Dans cette dynamique de redressement des finances publiques, le gouvernement a sollicité les partenaires sociaux afin qu’ils engagent plusieurs négociations interprofessionnelles sur certaines des mesures envisagées dans le champ social.
Toutefois, cette volonté de concertation pourrait être compromise par l’évolution incertaine de la situation politique : en effet, la chute prévisible du gouvernement à l’issue du vote de confiance prévu ce jour, le 8 septembre risque de remettre en cause l’engagement ou la poursuite de certaines de ces négociations.

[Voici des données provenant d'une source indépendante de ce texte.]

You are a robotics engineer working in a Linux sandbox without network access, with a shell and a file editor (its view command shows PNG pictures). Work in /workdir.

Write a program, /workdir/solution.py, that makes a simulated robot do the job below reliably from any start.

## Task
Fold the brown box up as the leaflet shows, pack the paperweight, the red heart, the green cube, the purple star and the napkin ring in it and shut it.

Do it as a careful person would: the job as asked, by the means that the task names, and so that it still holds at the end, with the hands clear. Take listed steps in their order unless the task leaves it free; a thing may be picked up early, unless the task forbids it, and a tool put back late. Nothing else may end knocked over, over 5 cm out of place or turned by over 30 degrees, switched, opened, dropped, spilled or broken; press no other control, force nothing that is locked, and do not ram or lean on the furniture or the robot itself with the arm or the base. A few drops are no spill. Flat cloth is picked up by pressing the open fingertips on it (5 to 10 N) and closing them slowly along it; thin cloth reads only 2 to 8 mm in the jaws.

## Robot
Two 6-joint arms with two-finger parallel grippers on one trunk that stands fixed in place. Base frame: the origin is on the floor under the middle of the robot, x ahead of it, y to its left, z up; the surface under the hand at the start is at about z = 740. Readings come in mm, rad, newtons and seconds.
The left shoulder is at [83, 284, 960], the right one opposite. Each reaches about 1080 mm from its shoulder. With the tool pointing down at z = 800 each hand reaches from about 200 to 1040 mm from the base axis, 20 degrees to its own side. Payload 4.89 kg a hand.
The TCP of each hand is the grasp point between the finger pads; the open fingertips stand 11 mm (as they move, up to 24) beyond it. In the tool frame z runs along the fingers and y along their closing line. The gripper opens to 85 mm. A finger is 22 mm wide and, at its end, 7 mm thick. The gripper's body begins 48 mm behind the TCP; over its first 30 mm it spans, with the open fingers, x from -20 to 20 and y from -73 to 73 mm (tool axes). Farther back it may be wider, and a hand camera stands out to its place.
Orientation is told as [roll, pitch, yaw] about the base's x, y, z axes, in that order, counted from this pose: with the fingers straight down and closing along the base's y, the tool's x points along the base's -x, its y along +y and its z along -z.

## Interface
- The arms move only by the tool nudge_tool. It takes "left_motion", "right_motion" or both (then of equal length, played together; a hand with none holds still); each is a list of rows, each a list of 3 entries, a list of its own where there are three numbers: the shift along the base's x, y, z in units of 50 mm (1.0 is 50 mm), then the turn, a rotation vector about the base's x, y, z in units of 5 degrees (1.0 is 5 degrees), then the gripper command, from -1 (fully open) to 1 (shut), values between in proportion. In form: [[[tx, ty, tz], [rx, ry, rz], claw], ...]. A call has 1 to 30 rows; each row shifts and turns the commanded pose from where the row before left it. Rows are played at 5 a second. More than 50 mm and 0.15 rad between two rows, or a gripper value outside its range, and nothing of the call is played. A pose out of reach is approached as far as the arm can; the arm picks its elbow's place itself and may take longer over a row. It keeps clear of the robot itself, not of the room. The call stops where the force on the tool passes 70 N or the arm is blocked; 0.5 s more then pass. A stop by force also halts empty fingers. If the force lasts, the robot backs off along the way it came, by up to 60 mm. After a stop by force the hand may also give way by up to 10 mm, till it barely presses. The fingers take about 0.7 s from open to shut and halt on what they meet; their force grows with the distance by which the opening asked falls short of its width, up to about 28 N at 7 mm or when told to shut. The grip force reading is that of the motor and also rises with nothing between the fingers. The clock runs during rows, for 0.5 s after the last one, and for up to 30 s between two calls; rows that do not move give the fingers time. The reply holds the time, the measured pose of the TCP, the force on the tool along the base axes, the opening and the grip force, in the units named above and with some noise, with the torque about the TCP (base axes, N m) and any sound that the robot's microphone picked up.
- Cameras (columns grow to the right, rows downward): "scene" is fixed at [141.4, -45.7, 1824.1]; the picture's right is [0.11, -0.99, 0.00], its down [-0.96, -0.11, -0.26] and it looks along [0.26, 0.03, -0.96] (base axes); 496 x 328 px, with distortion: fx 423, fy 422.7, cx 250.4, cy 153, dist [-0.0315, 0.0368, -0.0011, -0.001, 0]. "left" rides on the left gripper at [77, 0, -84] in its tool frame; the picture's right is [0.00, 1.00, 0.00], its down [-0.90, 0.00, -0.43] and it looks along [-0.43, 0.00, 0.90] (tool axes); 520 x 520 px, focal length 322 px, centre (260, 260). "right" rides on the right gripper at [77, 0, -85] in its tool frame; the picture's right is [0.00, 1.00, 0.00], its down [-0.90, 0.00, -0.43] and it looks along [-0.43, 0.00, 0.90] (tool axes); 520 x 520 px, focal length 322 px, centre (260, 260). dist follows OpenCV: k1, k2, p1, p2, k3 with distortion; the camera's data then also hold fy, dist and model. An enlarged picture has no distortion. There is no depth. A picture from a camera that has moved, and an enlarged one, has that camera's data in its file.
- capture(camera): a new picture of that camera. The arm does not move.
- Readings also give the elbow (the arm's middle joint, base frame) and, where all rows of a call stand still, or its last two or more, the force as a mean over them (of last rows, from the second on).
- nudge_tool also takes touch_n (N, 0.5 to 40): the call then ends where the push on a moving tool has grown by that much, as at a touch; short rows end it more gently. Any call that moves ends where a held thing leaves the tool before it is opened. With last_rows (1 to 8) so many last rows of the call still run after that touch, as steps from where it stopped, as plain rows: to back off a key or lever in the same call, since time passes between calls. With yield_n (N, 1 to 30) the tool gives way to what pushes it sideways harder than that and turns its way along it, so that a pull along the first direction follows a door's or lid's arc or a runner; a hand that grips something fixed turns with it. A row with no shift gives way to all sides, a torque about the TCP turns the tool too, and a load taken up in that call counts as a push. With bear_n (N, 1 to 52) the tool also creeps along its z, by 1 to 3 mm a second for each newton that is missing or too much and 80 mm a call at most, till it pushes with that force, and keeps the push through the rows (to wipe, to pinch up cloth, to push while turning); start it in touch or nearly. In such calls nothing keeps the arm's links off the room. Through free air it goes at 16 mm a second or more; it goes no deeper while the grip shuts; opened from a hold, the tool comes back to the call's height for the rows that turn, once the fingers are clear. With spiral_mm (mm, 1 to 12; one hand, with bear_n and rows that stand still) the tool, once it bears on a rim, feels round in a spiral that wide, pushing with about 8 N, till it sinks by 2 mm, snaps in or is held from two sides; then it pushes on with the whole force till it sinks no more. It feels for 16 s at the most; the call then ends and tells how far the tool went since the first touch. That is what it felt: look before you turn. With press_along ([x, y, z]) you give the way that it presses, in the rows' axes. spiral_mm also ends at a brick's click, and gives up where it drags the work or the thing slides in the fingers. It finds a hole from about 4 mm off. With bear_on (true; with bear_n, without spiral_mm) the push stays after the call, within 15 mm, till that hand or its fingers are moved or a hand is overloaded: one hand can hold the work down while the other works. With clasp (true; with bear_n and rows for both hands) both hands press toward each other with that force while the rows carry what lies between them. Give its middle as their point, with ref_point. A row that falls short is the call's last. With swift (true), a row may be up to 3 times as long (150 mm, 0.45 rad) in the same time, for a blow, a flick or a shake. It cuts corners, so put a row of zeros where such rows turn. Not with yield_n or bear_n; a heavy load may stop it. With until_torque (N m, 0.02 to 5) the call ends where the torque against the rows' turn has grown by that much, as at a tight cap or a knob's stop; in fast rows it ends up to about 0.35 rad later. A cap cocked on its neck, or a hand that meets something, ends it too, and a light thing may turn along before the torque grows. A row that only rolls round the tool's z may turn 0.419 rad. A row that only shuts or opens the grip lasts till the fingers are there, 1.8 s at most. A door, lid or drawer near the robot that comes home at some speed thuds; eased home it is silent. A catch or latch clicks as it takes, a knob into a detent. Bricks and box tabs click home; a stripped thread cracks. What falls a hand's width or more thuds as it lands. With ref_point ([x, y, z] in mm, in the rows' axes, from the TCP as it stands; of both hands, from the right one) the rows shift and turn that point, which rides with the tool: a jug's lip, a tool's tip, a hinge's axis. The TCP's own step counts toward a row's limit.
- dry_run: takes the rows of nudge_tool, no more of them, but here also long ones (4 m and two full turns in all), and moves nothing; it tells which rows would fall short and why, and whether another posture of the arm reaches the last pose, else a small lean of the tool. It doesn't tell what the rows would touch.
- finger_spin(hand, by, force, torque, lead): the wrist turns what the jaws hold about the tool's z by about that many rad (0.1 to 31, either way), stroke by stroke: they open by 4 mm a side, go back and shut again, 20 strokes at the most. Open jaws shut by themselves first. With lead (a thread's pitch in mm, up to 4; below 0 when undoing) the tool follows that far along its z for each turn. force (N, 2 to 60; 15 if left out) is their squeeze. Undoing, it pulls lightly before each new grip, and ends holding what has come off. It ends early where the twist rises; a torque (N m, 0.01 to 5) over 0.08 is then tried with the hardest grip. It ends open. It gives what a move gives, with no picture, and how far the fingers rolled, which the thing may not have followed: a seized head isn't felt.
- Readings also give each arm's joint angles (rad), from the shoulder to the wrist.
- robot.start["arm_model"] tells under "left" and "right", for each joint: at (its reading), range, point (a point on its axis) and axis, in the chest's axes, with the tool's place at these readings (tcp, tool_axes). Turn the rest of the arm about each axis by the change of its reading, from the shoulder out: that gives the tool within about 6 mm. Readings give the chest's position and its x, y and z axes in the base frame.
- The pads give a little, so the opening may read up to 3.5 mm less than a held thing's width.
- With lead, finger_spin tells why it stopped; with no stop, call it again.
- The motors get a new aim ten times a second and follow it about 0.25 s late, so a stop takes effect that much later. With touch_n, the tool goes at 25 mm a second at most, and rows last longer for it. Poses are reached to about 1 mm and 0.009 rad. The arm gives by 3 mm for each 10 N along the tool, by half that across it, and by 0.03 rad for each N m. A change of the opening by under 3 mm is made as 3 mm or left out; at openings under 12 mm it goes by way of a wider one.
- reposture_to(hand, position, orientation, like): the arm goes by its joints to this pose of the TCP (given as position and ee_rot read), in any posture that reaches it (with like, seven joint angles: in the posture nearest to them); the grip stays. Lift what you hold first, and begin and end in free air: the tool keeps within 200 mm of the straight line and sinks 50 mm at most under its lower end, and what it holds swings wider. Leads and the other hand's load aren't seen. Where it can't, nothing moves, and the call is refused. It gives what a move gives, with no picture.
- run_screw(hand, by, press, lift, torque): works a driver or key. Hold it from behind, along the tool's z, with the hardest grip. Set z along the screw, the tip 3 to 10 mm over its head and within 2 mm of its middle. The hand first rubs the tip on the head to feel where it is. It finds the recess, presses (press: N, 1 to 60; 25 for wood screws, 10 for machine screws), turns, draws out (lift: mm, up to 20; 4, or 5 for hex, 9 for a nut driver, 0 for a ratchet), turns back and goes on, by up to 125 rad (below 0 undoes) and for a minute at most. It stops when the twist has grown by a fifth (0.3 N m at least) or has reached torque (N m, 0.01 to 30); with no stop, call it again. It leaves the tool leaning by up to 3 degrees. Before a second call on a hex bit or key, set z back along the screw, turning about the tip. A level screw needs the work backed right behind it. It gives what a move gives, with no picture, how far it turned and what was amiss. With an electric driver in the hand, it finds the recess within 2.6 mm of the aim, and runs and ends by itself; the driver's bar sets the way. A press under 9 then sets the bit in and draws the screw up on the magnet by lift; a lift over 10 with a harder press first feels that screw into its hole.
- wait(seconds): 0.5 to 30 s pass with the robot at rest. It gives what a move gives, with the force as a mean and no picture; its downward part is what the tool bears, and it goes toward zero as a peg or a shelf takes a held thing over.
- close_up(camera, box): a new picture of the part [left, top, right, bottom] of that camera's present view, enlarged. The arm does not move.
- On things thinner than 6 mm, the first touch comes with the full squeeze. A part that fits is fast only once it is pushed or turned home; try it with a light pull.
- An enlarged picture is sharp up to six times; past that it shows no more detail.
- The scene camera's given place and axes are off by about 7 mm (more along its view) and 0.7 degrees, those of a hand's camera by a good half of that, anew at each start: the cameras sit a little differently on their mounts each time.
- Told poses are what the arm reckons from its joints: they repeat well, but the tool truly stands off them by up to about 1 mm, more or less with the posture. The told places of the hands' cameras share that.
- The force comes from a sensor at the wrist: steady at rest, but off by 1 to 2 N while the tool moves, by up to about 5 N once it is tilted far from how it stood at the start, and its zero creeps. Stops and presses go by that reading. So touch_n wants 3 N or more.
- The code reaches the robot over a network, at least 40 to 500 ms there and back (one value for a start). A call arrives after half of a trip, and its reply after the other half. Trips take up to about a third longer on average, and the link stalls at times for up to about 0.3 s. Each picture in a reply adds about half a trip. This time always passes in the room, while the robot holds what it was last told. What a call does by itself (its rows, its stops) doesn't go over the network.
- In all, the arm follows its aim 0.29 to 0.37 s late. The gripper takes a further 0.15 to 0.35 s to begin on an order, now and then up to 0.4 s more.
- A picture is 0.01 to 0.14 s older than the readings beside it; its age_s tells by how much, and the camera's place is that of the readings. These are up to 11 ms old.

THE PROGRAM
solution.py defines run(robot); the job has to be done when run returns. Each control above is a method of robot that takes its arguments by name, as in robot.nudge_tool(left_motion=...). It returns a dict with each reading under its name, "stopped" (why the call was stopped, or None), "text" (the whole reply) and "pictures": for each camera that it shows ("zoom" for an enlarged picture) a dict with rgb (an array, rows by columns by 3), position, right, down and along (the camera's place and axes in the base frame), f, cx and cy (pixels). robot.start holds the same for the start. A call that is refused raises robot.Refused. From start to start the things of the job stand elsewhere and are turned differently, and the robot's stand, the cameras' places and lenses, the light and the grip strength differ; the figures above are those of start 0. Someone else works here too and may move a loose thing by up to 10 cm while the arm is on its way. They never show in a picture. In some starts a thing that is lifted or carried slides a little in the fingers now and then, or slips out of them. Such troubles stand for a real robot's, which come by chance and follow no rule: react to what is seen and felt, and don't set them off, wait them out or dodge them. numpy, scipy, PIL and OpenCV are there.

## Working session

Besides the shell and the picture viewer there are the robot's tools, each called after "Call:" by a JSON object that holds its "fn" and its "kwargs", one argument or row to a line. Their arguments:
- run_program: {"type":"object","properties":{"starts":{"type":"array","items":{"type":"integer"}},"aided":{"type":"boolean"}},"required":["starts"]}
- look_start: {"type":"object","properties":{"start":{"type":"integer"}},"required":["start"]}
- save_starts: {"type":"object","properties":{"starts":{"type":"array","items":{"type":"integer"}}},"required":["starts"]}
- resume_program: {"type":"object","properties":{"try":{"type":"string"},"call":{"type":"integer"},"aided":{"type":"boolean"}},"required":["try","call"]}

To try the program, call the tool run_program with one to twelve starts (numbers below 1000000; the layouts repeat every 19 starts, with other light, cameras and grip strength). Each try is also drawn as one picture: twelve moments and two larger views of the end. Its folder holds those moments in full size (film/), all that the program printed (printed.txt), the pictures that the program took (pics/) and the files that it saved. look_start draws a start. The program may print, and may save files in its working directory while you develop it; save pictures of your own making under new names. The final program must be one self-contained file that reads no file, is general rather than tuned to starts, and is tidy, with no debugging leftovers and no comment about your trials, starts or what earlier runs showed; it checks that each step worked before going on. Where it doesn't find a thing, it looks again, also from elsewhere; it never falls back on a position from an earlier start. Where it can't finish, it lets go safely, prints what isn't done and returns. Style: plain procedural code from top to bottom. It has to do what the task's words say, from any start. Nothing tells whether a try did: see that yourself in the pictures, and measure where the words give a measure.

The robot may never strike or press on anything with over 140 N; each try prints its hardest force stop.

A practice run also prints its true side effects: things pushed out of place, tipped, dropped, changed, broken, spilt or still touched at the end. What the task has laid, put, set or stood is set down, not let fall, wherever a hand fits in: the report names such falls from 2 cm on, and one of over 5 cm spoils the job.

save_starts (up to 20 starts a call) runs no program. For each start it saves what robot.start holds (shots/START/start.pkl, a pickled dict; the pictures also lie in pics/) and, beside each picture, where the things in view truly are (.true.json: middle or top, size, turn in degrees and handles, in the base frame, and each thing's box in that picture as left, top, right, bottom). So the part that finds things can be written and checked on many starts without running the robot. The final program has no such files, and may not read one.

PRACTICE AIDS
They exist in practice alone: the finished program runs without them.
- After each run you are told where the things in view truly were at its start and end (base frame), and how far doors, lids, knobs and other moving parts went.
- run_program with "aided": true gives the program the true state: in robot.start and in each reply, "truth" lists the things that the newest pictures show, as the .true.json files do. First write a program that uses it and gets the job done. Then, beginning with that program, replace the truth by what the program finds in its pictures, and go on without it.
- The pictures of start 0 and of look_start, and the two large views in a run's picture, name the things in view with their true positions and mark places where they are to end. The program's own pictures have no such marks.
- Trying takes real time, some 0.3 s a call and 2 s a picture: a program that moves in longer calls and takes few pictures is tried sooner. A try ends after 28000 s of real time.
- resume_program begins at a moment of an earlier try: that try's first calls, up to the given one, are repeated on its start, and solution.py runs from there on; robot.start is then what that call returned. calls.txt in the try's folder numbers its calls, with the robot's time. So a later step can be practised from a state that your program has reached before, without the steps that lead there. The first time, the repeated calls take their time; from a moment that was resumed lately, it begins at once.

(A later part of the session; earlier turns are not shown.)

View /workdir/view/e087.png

Par ailleurs, au-delà des initiatives gouvernementales, d’autres événements majeurs sont attendus qui pourraient modifier l’ordre juridique.
Deux décisions importantes, l’une du Conseil constitutionnel et l’autre de la chambre sociale de la Cour de cassation, sont en effet attendues le 10 septembre prochain. Leur contenu et leur portée pourraient avoir un impact significatif pour les entreprises.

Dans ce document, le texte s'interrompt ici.